When the current generation Santa Fe first arrived in 2012, it played an important role in Hyundai’s transformation from a cut-priced value brand to a respectable mainstream player.

Its feature-laden seven-seat interior, capable and efficient drivetrains and downright good looks have helped boost Australian sales by 59 per cent since its introduction, even if it does still trail the Toyota Kluger and Ford Territory for outright class honours.

Three years on, and key rivals like the Kluger, Kia Sorento and Nissan Pathfinder have appeared as new generations, and we’re expecting big things from the new Mazda CX-9 that’s just around the corner.

To help fend off these newer models, Hyundai has treated the Santa Fe to a mid-life facelift that brings the looks in line with the recent return of the Tucson mid-sizer.

A new nose, lights and wheels across the board are joined by revised materials on the inside and new multimedia screens that bring the latest Siri Eyes Free (iPhone) and Google Now (Android) voice activation tech.

Santa Fe Active variants are now prepped for Apple CarPlay and Android Auto full smartphone integration, but these functions are still pending certification (Update: Active models certified January 2016) from Apple. Hyundai spokesman Bill Thomas admits this certification has taken longer than expected, and while he still can’t offer firm timing, he describes the situation as “in the works but close.” Elite and Highlander Santa Fe variants with the built-in sat nav are not compatible with CarPlay or Android Auto.

The Santa Fe deserves kudos for being the first of its immediate rivals to offer AEB.

Active safety has also been given a significant boost on the top Highlander and upcoming SR grades, with auto emergency braking (AEB), adaptive cruise control, forward collision and blind-spot alerts, rear cross traffic alert with lane change assist to bolster the Santa Fe’s already-five star safety credentials.

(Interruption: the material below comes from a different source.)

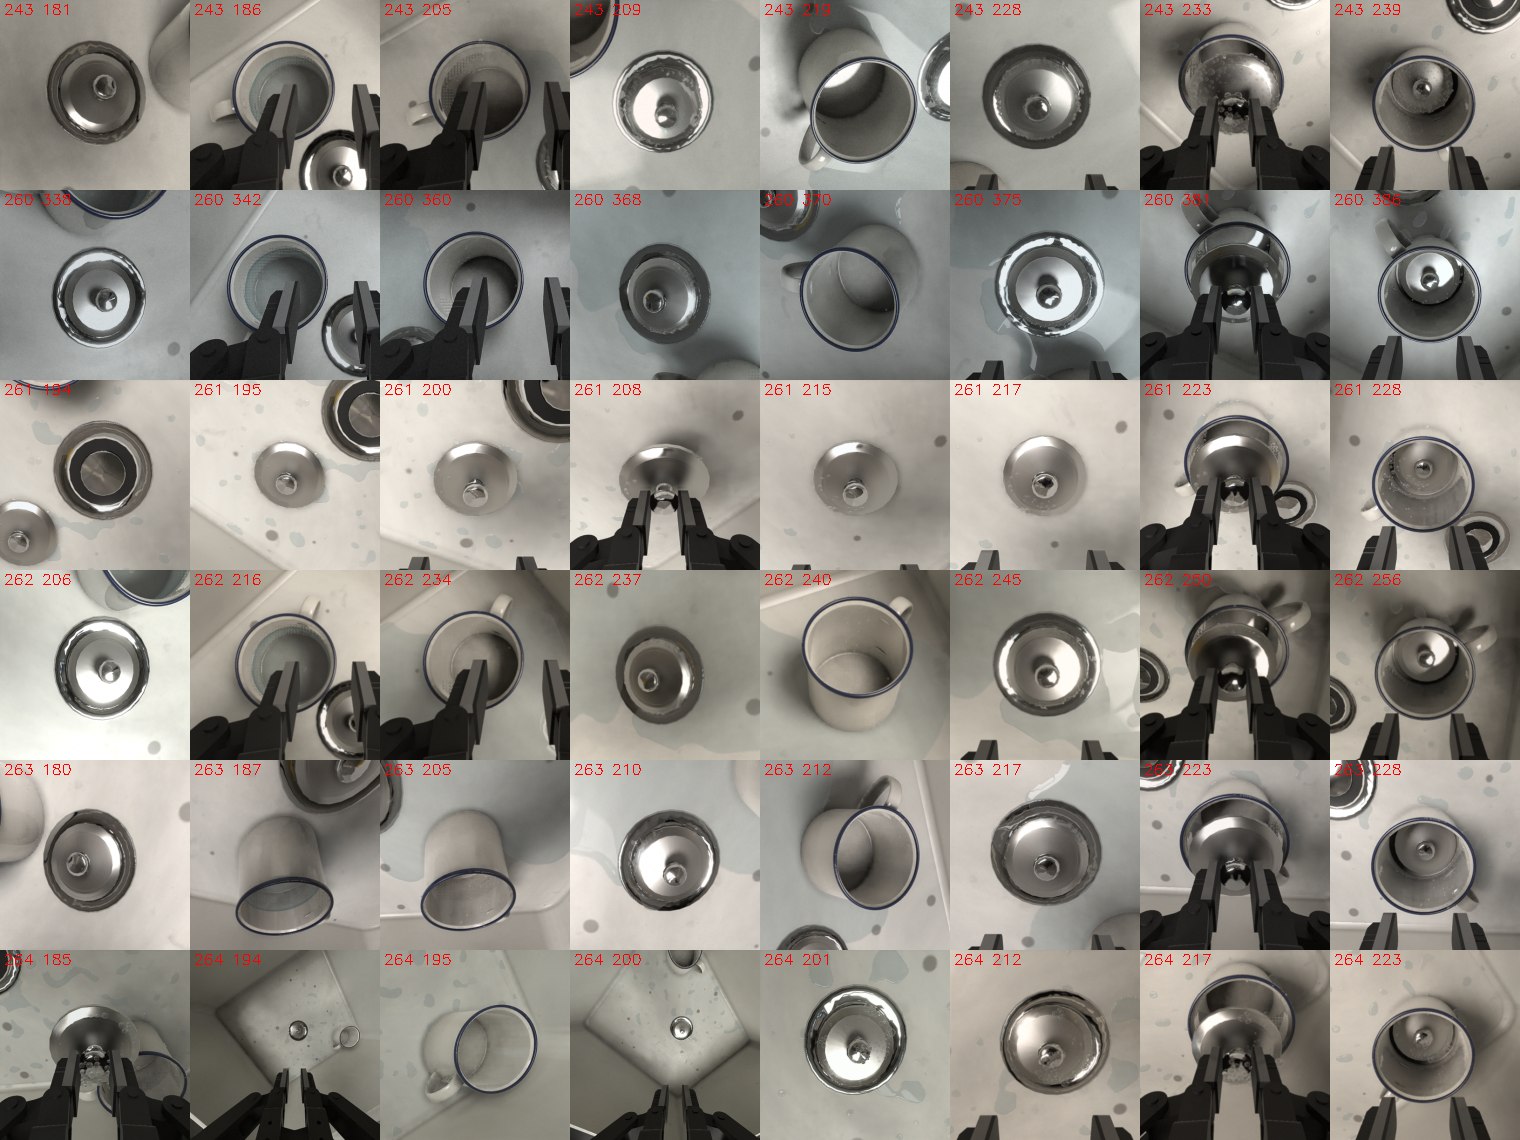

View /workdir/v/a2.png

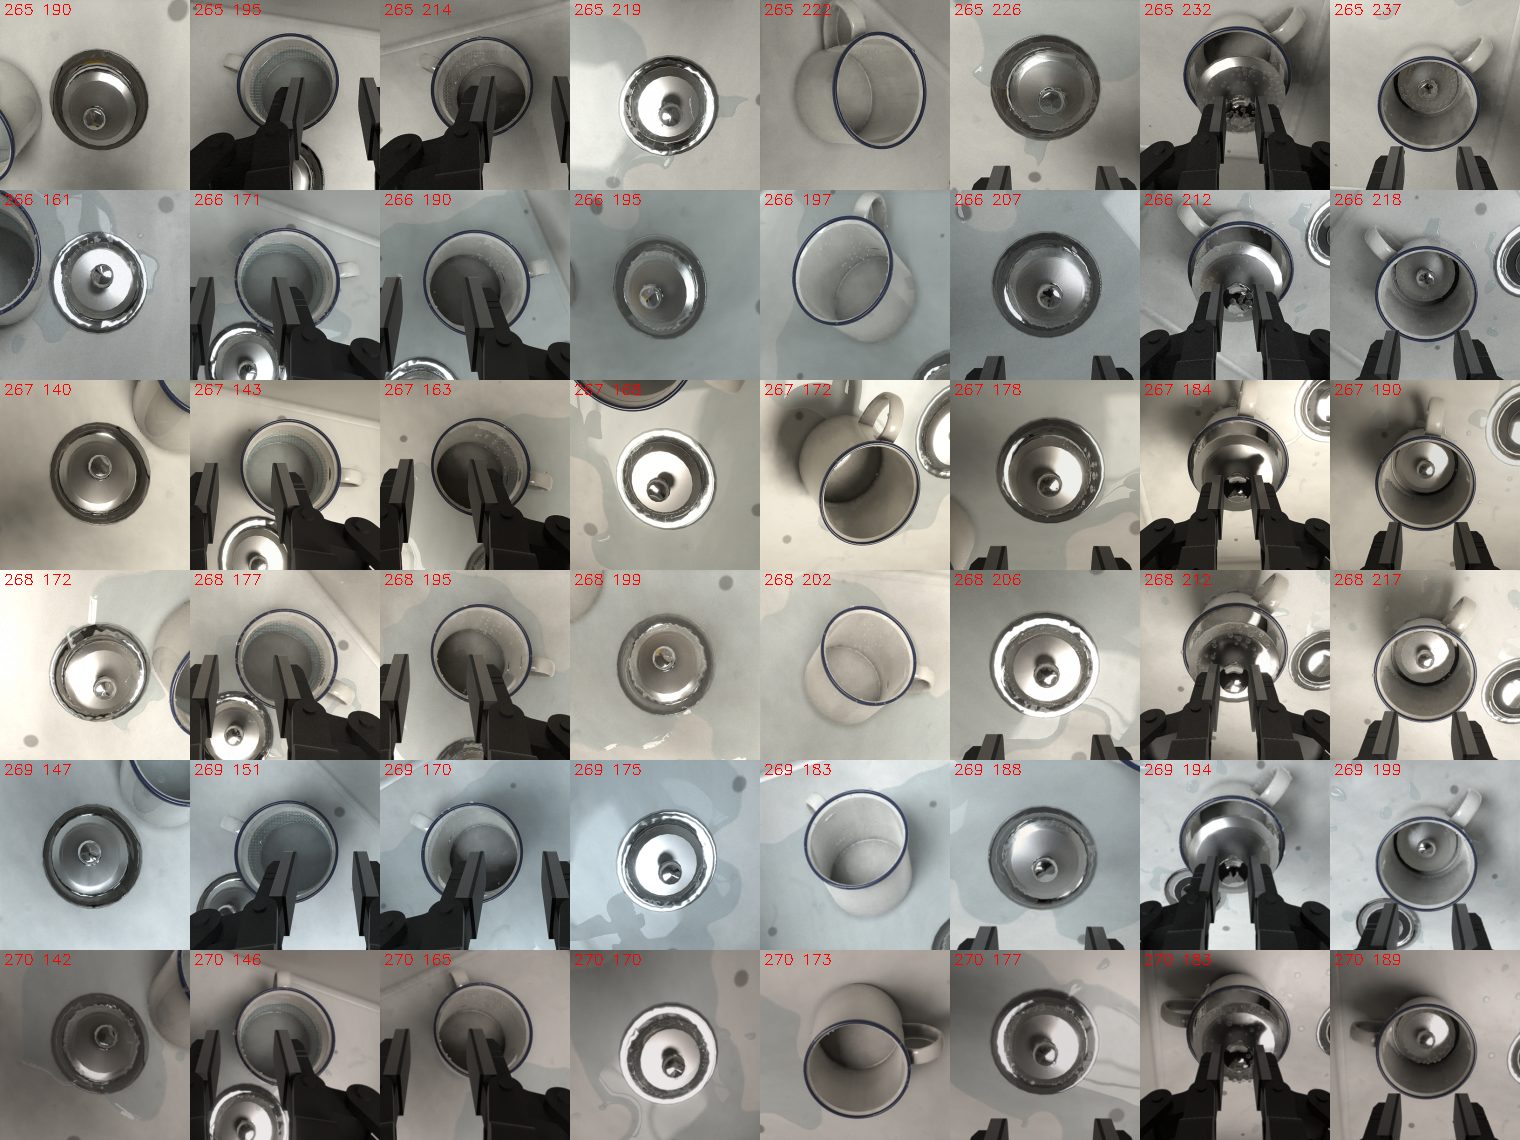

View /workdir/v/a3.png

The Highlander’s existing auto parking function has also been expanded to include 90 degree parks, and new exit guidance for parallel spots.

As is often unfortunately the case, these extra features cannot be optioned onto lesser grades, but the Santa Fe deserves kudos for being the first of its immediate rivals to offer AEB.  

List pricing for the base Active is unchanged from $38,490, with the six-speed auto adding $2500 and the diesel drivetrain available for a further $3000.

The diesel auto-only Elite rises by $1500 to $49,990, but balances this with the addition of premium audio and electric driver’s seat adjustment with memory.

The also diesel auto Highlander is up by $2750 to $55,990, but brings all the new active safety gear and could at least be partly offset by insurance savings.

The Sports-flavoured SR isn’t set to return until early next year and its pricing is yet to be finalised, but will once again pack Brembo brakes, stiffer H&R springs, bodykit and black OZ alloys, but no extra power from the diesel.

  • 2015 Hyundai Santa Fe SR Series II 2015 Hyundai Santa Fe SR Series II
  • 2015 Hyundai Santa Fe SR Series II 2015 Hyundai Santa Fe SR Series II
  • 2015 Hyundai Santa Fe SR Series II 2015 Hyundai Santa Fe SR Series II
  • 2015 Hyundai Santa Fe SR Series II 2015 Hyundai Santa Fe SR Series II
  • 2015 Hyundai Santa Fe SR Series II 2015 Hyundai Santa Fe SR Series II
  • 2015 Hyundai Santa Fe SR Series II 2015 Hyundai Santa Fe SR Series II
  • 2015 Hyundai Santa Fe SR Series II 2015 Hyundai Santa Fe SR Series II
  • 2015 Hyundai Santa Fe SR Series II 2015 Hyundai Santa Fe SR Series II

Only the Highlander and a preview version of the SR were on hand at the Santa Fe’s Australian launch, and our drive took us from city crawl to motorway to bitumen and dirt country backroads.

The turbo diesel has been retuned to improve driveability, with an extra 2kW/4Nm also yielding a 0.4L/100km combined fuel consumption improvement with the automatic.

The difference isn’t perceptible from behind the wheel, but the 2.2-litre unit is still an impressive performer beneath the Santa Fe’s girth.

The 2.4-litre petrol engine in the Active has also been tweaked to improve mid-range responsiveness, but loses 3kW and uses 0.3L/100km more on the combined cycle as a result.

All models feature revised bushing and an extra link to the rear suspension, which combined with local tuning for both drivetrains and all wheel/tyre combinations is aimed at improving both ride quality and handling.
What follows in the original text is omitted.